Imagem fMRI mostrando áreas de ativação no córtex frontopolar (áreas coloridas no cérebro,
sobre os olhos). De acordo com os autores, esta seria uma das regiões onde inicialmente
começa a ser gerada a decisão, antes de termos consciência dela
(extraído de Bode, S. e cols., PloS One, Vol. 6, e21612).
De acordo com
os autores a demora entre o início da planificação cerebral e a percepção
consciente da decisão a ser tomada ocorre porque ante a tarefa proposta várias
áreas cerebrais trabalham na melhor resposta possível e só uma vez encontrada a
solução a decisão chega à esfera consciente. E isso, claro, leva seu tempo.
Neste vídeo, Marcus Du Sautoy (Professor de Matemática na Universidade de Oxford e
da Cátedra Simonyi para a Compreensão Pública da Ciência) participa de um experimento
realizado por John-Dylan Haynes (Professor no Centro Bernstein de Neurociência
Computacional de Berlim) na tentativa de encontrar a base neurológica para a tomada de decisão.
Como fica então
a crença que somos “nós” que estamos decidindo? Calma, os experimentos nessa
área estão no início. Críticos do “determinismo cerebral” argumentam, e com
razão, que decisões sobre mexer os dedos são simples demais comparadas a outras
mais complexas que tomamos, como casar, divorciar, trocar de emprego, etc.

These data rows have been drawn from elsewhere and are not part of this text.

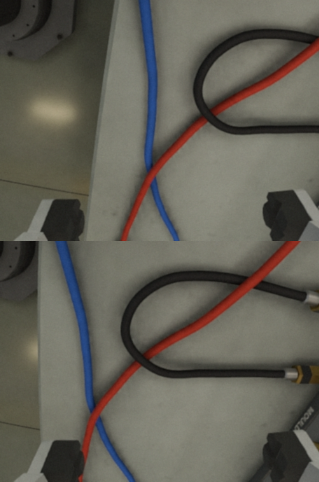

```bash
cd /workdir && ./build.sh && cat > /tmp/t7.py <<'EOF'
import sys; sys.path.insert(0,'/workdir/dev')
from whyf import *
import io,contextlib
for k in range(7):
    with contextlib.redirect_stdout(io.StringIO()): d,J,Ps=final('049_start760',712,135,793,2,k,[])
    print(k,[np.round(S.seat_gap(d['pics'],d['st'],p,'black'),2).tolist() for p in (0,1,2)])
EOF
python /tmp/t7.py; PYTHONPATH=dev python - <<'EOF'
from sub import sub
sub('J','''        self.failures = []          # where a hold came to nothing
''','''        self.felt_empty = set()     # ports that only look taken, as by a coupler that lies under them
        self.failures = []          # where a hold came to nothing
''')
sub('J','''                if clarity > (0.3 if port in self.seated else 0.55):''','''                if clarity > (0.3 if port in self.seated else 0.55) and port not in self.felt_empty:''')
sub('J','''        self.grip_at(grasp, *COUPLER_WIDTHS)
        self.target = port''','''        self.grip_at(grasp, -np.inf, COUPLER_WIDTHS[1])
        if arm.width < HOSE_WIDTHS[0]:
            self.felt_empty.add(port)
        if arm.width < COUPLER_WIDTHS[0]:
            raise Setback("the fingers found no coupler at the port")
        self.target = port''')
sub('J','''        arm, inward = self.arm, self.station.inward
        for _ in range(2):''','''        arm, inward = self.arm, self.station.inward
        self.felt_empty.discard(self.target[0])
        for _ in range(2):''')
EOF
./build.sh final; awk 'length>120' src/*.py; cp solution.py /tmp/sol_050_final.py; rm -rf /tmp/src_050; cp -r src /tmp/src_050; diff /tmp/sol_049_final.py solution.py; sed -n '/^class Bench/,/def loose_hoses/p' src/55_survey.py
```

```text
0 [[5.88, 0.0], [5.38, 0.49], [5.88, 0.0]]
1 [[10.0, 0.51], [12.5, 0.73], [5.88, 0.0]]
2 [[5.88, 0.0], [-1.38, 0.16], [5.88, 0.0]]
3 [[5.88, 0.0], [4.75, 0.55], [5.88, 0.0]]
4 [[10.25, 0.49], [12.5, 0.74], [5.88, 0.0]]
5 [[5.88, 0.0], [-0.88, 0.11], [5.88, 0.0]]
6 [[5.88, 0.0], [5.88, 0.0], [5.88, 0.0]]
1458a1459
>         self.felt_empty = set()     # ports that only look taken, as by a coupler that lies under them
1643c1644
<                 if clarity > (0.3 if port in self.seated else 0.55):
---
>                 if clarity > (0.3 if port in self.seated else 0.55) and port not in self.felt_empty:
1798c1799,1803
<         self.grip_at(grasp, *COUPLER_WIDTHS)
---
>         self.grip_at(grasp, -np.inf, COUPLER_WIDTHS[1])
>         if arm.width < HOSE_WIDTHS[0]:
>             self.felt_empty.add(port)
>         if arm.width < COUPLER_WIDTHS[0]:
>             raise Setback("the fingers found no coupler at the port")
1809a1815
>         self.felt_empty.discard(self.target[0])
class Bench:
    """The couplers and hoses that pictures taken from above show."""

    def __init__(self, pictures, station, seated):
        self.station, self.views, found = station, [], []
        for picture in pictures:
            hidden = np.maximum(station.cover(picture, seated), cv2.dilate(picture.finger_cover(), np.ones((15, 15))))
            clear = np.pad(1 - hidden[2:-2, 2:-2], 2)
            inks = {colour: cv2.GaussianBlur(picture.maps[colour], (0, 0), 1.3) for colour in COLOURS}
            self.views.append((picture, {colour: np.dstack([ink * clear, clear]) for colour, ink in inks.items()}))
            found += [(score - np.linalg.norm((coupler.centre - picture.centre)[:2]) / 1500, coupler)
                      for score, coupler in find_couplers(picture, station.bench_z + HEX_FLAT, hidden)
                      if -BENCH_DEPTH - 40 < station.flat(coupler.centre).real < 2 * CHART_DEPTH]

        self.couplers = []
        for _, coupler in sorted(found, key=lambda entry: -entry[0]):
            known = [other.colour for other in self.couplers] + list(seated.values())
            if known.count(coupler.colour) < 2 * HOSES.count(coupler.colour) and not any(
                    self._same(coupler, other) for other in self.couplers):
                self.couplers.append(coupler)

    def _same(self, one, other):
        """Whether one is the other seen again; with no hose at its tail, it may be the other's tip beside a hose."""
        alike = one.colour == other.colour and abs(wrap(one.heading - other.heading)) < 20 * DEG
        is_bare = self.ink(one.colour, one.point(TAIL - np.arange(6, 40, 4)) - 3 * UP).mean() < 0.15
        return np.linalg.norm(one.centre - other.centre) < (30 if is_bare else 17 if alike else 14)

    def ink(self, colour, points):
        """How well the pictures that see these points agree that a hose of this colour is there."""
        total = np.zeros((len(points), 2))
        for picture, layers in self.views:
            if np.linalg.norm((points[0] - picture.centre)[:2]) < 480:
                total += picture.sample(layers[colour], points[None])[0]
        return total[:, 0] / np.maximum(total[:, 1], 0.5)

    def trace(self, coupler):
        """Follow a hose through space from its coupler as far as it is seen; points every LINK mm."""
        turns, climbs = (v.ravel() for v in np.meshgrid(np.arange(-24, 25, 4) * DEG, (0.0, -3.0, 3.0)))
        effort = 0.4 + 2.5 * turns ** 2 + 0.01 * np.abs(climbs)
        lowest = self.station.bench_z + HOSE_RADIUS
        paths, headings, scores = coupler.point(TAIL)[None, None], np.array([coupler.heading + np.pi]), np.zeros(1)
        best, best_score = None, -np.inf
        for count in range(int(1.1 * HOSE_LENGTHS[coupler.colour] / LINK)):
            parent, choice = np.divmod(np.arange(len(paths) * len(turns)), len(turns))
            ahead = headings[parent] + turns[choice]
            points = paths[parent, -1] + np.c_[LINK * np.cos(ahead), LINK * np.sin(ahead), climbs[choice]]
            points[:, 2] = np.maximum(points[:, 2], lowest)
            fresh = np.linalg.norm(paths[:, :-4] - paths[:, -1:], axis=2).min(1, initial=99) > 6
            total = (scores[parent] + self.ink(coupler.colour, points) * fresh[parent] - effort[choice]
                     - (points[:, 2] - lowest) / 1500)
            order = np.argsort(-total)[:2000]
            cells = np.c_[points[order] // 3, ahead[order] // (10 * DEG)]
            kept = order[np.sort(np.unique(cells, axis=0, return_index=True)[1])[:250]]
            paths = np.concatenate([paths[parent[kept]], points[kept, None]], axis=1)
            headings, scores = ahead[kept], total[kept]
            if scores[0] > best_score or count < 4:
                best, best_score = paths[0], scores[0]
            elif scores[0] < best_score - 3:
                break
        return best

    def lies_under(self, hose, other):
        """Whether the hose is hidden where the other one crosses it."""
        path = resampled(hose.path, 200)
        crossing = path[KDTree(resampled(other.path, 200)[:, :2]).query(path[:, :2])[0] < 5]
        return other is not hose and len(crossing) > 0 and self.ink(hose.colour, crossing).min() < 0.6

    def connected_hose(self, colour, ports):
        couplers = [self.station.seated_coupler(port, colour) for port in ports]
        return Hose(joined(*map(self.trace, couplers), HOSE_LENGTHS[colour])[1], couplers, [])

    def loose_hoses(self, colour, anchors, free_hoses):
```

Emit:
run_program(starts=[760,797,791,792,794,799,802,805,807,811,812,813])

Só
quando tenhamos as condições técnicas para aprimorar estes experimentos (e não
demorará muito) teremos uma ideia mais aproximada sobre se o que estamos vendo
em relação a decisões simples também se aplica a todas as outras. Mas o fato
dos resultados desde a década de 1960 apontarem na mesma direção, mesmo com
tecnologias mais e mais sofisticadas, é bastante significativo.
Por outra
parte, de acordo com os próprios cientistas, a noção do “eu” como algo separado
do corpo não passa de uma ilusão que o cérebro cria. Como comenta Michael Gazzaniga, um dos maiores neurocientistas da
atualidade, mente e cérebro são uma coisa só. A sensação de que existe um eu
separado do corpo, que o habita e controla, é apenas o resultado da atividade
cerebral que nos engana. A decisão e a posterior tomada de consciência sobre
essa decisão fazem parte do mesmo processo que o cérebro cria para que possamos
sobreviver e procriar. Mais uma conquista evolutiva.
Se tudo isto se confirmar nossa noção de livre-arbítrio
terá que mudar radicalmente. Teremos que encontrar um adjetivo mais apropriado
que “livre” para descrever como e por que decidimos o que decidimos.